Low frequency three-dimensional DOA estimation for underwater gliders using an arbitrary tetrahedral array

This study proposes a method for estimating the three-dimensional (3-D) direction of arrival (DOA) of low-frequency line spectra with an arbitrary tetrahedral array on a moving underwater platform, such as underwater glider (UG). First, we provide the theoretical derivations of the 3-D DOA estimation algorithm. Four sensors are matched pairwise without duplication and the time difference of arrival (TDOA) of each pair is estimated using the cross-spectral method. The geometric relation between the space coordinate vector of the paired sensors and direction vector of the incoming signal is combined with the TDOA to establish the overdetermined equations. The algorithm solves the overdetermined equations to obtain the azimuth and elevation of the line spectra, and exploits all the information from sensors to enhance the accuracy of DOA estimation. And the Cramer–Rao lower bound (CRLB) of an arbitrary tetrahedral array is derived as a function of the signal-to-noise ratio (SNR), integration time, signal bandwidth, frequency, array arrangement, and DOA of the signal.

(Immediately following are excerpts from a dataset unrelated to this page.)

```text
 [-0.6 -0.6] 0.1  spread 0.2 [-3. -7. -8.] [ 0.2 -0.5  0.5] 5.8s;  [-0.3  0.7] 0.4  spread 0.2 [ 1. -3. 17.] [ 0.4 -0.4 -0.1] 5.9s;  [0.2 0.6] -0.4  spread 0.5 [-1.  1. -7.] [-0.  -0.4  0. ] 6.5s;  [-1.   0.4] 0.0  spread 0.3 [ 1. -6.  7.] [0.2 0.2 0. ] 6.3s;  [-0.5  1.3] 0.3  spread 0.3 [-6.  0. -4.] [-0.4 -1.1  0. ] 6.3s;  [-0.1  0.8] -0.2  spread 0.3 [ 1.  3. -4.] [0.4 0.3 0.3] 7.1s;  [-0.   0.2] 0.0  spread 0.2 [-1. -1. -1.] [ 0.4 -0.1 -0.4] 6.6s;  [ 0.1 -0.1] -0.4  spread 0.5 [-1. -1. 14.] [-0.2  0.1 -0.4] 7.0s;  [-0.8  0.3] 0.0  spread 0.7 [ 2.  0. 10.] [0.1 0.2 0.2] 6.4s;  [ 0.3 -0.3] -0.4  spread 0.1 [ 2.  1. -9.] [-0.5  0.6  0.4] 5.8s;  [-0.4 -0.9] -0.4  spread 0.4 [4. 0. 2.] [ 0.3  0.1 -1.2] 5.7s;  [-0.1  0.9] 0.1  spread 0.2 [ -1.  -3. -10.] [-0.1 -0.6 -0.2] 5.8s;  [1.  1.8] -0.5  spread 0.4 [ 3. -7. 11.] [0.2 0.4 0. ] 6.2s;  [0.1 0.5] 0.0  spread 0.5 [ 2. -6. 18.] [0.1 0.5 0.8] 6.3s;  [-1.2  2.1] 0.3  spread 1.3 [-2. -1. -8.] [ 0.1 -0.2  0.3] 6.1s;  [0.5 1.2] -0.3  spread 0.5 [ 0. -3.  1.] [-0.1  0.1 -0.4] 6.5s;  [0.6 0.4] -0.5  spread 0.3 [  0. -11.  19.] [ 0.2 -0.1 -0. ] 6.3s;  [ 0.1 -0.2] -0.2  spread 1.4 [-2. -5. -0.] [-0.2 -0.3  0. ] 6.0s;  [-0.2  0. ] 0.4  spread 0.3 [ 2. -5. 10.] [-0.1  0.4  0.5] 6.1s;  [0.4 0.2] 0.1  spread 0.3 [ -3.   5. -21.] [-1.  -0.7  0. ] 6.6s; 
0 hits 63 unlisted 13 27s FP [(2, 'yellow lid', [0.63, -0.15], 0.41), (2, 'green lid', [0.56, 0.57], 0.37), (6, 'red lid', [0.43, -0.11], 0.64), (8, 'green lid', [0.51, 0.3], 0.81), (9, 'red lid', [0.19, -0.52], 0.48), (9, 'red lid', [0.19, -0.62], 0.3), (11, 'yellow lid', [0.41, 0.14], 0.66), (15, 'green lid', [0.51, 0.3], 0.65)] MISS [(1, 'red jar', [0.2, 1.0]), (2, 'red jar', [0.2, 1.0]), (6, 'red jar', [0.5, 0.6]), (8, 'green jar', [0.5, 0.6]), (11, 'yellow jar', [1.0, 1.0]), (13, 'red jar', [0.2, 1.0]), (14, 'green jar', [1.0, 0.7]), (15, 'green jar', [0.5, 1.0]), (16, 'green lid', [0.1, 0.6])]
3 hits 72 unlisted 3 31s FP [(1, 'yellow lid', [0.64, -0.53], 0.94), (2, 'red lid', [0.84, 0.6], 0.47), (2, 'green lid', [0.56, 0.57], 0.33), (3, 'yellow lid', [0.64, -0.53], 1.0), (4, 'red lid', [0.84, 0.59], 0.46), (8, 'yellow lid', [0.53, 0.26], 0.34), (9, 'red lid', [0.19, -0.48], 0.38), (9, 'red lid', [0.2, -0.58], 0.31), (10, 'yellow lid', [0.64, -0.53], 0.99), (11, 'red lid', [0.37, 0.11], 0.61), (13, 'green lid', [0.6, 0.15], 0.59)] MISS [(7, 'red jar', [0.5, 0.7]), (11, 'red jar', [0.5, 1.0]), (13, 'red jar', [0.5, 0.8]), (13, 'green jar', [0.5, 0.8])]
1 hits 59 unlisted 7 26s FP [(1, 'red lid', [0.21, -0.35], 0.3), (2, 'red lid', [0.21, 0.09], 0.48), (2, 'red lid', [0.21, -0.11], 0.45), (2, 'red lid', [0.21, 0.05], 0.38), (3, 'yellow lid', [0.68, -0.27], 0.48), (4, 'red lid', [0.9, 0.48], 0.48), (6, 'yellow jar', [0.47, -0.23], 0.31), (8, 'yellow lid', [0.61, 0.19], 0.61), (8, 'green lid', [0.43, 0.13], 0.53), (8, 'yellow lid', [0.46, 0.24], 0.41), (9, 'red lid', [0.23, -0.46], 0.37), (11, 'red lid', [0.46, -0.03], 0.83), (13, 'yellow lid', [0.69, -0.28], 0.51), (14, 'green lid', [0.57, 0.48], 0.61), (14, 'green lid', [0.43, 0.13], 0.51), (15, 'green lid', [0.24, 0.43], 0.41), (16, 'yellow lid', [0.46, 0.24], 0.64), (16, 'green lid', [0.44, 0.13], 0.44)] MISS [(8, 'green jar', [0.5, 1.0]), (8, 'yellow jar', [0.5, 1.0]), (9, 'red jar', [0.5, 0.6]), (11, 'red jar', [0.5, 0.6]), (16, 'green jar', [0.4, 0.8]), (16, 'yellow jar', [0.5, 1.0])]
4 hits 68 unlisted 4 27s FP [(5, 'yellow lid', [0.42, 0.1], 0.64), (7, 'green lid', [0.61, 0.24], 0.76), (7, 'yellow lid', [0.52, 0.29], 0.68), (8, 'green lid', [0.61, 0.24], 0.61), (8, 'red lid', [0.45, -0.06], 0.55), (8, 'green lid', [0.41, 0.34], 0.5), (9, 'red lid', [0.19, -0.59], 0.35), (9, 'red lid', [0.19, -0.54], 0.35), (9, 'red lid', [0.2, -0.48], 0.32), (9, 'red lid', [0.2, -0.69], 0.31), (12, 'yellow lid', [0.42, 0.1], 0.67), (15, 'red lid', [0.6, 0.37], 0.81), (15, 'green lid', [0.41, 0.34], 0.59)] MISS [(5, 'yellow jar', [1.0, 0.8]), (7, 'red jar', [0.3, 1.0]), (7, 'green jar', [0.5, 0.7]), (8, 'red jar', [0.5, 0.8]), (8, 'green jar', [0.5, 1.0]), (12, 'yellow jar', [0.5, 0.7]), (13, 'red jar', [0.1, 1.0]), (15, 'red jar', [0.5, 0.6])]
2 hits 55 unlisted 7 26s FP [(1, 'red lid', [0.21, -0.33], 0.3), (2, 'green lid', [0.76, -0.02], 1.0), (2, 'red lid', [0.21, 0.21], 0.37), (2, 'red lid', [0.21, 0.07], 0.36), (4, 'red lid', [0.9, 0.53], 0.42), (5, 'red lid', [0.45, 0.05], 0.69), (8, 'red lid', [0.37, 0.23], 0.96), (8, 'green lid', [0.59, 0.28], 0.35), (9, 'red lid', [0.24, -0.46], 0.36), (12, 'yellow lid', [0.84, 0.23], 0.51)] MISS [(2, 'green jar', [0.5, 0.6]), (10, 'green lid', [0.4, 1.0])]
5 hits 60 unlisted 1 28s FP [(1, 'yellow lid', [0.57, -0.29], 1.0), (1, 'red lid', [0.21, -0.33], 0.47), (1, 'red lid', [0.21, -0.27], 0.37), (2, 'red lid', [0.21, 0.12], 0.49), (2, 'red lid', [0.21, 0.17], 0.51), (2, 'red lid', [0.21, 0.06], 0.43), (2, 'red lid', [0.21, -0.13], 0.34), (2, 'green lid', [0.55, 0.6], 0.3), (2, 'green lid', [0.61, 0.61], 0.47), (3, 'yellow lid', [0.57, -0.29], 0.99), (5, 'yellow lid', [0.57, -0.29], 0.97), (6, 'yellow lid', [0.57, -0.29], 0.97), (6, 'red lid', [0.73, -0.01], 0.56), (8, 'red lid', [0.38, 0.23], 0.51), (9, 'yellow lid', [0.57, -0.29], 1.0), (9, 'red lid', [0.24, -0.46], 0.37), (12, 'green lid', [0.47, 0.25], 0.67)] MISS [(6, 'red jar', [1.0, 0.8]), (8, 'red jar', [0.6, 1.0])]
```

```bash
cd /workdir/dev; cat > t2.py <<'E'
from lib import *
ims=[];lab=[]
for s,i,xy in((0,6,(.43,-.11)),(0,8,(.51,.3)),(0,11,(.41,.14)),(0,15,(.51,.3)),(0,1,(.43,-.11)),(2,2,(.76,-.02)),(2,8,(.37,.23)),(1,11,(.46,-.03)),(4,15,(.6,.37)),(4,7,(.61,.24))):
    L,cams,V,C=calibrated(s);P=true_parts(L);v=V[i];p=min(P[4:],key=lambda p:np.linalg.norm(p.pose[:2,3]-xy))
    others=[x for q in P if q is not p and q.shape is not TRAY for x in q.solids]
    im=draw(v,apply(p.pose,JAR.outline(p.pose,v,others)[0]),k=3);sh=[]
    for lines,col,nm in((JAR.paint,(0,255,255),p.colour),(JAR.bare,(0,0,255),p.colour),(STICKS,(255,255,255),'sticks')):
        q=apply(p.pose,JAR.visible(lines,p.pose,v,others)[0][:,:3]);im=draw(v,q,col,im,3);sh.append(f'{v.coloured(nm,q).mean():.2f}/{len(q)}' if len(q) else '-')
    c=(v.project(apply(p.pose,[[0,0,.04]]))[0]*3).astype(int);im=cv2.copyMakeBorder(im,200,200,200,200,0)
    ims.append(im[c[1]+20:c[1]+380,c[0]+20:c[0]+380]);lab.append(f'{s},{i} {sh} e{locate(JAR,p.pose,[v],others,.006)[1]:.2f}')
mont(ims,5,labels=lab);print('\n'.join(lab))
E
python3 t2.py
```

Second, simulations and a sea trial verify the feasibility of the 3-D DOA estimation algorithm using a tetrahedral array on a moving UG. Finally, several factors that influence the algorithm are analyzed, including the DOA of the source, frequency, SNR, sensor position error and phase error. The upper frequency limit to avoid spatial aliasing is also derived as a function of the array aperture. The study shows that the tetrahedral array is suitable for various underwater mobile platforms owing to its small scale and irregularity.